2017 Fiscal Year Annual Research Report
Plug & Play Control and Optimization of Large-scale Urban Infrastructure System
Project/Area Number |
17H03283
|
Research Institution | Keio University |
Principal Investigator |
滑川 徹 慶應義塾大学, 理工学部(矢上), 教授 (30262554)
|
Co-Investigator(Kenkyū-buntansha) |
牛房 義明 北九州市立大学, 経済学部, 准教授 (90343433)
向井 正和 工学院大学, 工学部, 准教授 (50404059)
小島 千昭 富山県立大学, 工学部, 講師 (00456162)
畑中 健志 東京工業大学, 工学院, 准教授 (10452012)
|
Project Period (FY) |
2017-04-01 – 2020-03-31
|
Keywords | 制御工学 / 大規模システム / 都市インフラ / Plug & Play制御 / 最適化 |
Outline of Annual Research Achievements |
本年度は以下の5 項目に関して研究を実施した。 (1) 電力ネットワークの統合的動的モデルの表現:電力ネットワークのダイナミクスを考慮した動的な電力価格決定メカニズムと経済的負荷配分と周波数制御を統合的に扱う制御問題を対象とし、物理的な電力系統特性と、需要家、供給者の動的な行動モデルの構築と数理的解析を行った。またそのシミュレータを開発した。(2) 交通システムの統合的動的モデルの表現:交通流をミクロモデルの拡張として表現し,道路の物理的制約によりダイナミカルシステムとして表現した。交通システム全体を表現するために、信号などの拘束も考慮し、論理条件も含む大規模ハイブリッドシステムとして表現した。またそのシミュレータを開発した。(3) 大規模都市インフラシステムの費用便益分析:都市システム最適化のために提案制御モデルが社会実装される際の便益や費用の推計を行った。(4) 大規模都市インフラシステムの階層的ネットワークシステム表現とロバスト性解析:都市インフラシステムとして電力ネットワークを抽出し、Plug & Play の視点で捉えるためにデスクリプタ表現を用いて構造保存モデルやネットワーク縮約モデルで記述される電力ネットワークの受動性および周波数安定性に関する解析を行い、交通流を含む都市インフラシステムのロバスト性解析を行うための基礎的な結果を得た。
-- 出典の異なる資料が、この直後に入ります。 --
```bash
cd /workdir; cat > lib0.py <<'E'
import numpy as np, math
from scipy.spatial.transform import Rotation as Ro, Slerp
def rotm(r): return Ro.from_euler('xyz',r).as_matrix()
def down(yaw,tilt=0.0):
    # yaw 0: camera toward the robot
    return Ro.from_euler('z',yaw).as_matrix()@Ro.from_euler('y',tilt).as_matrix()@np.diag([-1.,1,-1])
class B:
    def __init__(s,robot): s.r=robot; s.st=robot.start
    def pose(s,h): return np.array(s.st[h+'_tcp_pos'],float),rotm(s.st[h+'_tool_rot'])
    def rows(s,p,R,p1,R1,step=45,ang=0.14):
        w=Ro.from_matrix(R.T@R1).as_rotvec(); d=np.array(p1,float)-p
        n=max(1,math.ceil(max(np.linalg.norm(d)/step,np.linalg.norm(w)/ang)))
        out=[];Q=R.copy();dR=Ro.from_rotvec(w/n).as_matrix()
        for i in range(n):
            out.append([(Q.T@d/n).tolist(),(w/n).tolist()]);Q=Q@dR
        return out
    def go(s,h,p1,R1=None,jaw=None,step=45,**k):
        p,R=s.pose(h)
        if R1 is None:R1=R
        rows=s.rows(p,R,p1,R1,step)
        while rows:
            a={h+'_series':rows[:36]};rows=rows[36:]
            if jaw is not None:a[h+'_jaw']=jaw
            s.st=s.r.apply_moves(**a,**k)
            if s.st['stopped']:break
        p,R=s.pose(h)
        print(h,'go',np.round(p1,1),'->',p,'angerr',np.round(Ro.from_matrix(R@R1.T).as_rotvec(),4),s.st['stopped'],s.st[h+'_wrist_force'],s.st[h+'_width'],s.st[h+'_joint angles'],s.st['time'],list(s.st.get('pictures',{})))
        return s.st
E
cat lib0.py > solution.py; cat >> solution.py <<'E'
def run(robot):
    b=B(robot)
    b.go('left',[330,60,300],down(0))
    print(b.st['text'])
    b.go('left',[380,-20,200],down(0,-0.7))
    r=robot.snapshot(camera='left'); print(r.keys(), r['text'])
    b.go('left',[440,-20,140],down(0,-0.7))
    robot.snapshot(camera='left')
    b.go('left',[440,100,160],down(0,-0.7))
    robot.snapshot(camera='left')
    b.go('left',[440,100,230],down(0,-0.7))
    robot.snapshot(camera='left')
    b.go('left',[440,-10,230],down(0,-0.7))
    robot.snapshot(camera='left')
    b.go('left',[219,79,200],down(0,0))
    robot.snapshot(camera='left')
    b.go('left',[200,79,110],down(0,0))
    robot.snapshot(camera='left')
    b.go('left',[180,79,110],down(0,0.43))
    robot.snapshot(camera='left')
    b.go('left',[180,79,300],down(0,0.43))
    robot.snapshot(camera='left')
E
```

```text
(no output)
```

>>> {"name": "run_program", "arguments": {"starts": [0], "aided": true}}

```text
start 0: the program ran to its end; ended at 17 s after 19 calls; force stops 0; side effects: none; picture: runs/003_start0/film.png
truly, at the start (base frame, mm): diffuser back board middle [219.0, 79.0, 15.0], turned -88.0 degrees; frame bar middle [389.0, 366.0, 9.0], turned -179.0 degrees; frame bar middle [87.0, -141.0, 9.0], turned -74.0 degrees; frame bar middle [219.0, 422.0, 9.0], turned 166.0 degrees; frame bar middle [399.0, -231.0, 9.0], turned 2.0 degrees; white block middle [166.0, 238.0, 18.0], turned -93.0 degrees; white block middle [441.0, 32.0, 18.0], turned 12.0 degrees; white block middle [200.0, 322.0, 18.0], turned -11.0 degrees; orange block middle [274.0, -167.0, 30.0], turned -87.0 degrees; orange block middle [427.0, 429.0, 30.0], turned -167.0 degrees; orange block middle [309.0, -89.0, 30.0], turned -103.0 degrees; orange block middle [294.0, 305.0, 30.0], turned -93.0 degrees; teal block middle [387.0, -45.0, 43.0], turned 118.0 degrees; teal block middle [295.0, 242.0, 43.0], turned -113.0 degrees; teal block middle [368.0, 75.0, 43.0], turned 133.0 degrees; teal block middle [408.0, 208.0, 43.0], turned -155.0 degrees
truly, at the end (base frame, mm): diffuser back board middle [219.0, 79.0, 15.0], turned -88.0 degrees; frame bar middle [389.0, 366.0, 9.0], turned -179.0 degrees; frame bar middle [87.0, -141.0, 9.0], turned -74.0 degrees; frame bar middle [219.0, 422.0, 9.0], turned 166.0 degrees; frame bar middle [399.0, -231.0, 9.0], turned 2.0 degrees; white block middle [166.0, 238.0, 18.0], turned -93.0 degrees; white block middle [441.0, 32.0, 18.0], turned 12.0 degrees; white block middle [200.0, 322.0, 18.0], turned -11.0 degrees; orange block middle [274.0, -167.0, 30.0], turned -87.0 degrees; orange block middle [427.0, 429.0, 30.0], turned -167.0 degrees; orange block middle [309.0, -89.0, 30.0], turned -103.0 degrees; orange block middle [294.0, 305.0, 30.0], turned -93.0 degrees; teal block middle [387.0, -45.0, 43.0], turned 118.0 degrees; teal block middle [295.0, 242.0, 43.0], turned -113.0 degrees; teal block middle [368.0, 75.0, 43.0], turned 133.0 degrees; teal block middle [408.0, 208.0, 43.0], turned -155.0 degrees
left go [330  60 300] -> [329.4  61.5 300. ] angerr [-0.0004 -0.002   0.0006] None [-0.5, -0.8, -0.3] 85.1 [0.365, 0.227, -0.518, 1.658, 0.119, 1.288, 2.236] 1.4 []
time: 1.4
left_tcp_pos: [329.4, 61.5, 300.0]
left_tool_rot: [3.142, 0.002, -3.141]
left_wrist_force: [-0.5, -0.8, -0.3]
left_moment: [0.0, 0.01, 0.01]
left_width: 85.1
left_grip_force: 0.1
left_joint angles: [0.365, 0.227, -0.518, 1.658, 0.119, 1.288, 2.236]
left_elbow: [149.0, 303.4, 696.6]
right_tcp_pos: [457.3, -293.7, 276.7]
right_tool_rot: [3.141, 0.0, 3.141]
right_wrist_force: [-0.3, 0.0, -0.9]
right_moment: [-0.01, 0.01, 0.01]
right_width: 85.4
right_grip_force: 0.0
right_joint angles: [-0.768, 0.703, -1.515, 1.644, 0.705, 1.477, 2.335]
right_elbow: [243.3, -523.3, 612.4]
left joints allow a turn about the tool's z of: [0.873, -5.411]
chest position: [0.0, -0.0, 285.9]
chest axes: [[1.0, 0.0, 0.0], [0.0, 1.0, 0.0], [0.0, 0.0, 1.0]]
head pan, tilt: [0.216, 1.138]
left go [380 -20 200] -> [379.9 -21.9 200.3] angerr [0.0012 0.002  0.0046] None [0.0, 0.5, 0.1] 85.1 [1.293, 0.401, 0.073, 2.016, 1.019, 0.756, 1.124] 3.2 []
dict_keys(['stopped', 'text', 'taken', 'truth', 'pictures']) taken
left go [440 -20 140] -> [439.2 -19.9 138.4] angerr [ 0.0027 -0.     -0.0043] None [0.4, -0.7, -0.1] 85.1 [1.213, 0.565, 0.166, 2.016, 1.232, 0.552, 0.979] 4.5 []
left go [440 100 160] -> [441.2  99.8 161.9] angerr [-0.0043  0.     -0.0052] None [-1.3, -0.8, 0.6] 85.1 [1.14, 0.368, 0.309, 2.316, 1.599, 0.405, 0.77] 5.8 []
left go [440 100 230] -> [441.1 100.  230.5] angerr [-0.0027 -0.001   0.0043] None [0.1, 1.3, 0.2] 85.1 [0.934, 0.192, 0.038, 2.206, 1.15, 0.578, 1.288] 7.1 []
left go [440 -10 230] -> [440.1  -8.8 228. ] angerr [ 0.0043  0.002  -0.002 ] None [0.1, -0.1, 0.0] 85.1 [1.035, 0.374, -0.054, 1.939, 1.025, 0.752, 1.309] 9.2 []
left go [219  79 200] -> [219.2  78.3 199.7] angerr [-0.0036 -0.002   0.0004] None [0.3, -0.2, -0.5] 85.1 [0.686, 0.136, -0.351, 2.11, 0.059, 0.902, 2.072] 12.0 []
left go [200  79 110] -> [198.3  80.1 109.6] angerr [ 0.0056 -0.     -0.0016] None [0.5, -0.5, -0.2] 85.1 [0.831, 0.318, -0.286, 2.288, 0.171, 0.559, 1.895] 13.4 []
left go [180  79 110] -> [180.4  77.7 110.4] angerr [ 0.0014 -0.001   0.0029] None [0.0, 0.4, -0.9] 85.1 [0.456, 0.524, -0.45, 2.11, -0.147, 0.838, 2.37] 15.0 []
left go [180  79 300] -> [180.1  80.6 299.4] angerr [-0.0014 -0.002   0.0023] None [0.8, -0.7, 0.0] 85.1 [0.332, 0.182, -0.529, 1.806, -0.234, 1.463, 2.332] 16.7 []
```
(5) 異構造システムの結合とPlug & Play 制御:エージェント数変化に対するロバスト性を担保する分散協調制御手法である受動性に基づくアプローチを用いて、Plug and Play機能の実現を目指した。特に、本年度は均衡化に至る分散学習過程を受動システムとして表現した。
|
Current Status of Research Progress |
Current Status of Research Progress
2: Research has progressed on the whole more than it was originally planned.
Reason
本年度は、電力ネットワークのダイナミクスを考慮した動的な電力価格決定メカニズムと経済的負荷配分と周波数制御を統合的に扱う制御問題を対象とし、物理的な電力系統特性と、需要家、供給者の動的な行動モデルの構築と数理的解析を行い、そのシミュレータを開発した。更に、交通流をミクロモデルの拡張として表現し,道路の物理的制約によりダイナミカルシステムとして表現した。交通システム全体を表現するために、信号などの拘束も考慮し、論理条件も含む大規模ハイブリッドシステムとして表現した。またそのシミュレータを開発した。また都市システム最適化のために提案制御モデルが社会実装される際の便益や費用の推計を行った。更に都市インフラシステムとして電力ネットワークを抽出し、Plug & Play の視点で捉えるためにデスクリプタ表現を用いて構造保存モデルやネットワーク縮約モデルで記述される電力ネットワークの受動性および安定性に関する解析を行った。なお、電力系統の電圧安定性の解析や交通流を含む都市インフラシステムへの拡張に関しては今後の課題として残った。最後に、エージェント数変化に対するロバスト性を担保する分散協調制御手法である受動性に基づくアプローチを用いて、Plug and Play機能の実現を目指した。特に、本年度は均衡化に至る分散学習過程を受動システムとして表現した。 以上により、目標である「大規模都市インフラシステムの Plug & Play 最適化の実現」に向け、おおむね順調に研究が進展していると判断する。
|
Strategy for Future Research Activity |
本年度は、まず電力ネットワークのダイナミクスを考慮した動的な電力価格決定メカニズムと経済的負荷配分と周波数制御を統合的に扱う制御問題を対象とし、物理的な電力系統特性と、需要家、供給者の動的な行動モデルの導出と、ゲーム理論/制御理論に基づく統合的メカニズムデザインの構築を行う。次に、ドライバ挙動モデルを、非線形システムとしてモデル化し、信号や交通ルールを論理条件として扱う。交通流をドライバの需要関数と道路の物理的制約により、統計データを基にしたダイナミカルシステムとして扱い、交通システム全体を大規模ハイブリッドシステムとして統合する。得られたモデルに対して、モデル予測制御やPlug & Play制御を基礎とした制御系設計理論を構築する。更には、都市システム最適化のために研究メンバーが提案した制御モデルが社会実装される際の便益や費用の推計を行う。特に経済実験またはフィールド実証の設計、実施を試み、それらから得られたデータに基づく経済的人間行動のモデル導出を行う。 前年度は大規模電力ネットワークのモデリングと受動性に関して検討を行ったが、今年度はその成果を周波数制御や電圧制御へと適用する。さらに、交通流システムを含む都 市インフラシステムへと発展させる。これらの枠組みは、システムのネットワーク構造を陽に保存可能なデスクリプタ表現に基づき遂行するが、制御系設計に適 した表現形式として、特異摂動表現による近似もあわせて検討する。 前年度までに提案した、エージェント数変化に対するロバスト性を担保する受動性に基づく分散学習アルゴリズムの安定性および最適性を理論的に明らかにし、さらに異種結合システムの分離と結合に対するPlug & Play機能の実現を理論的に保証する。また、交通システムのシミュレータ構築を開始し、完成次第提案アルゴリズムのPlug & Play機能の実践的な検証も実施する。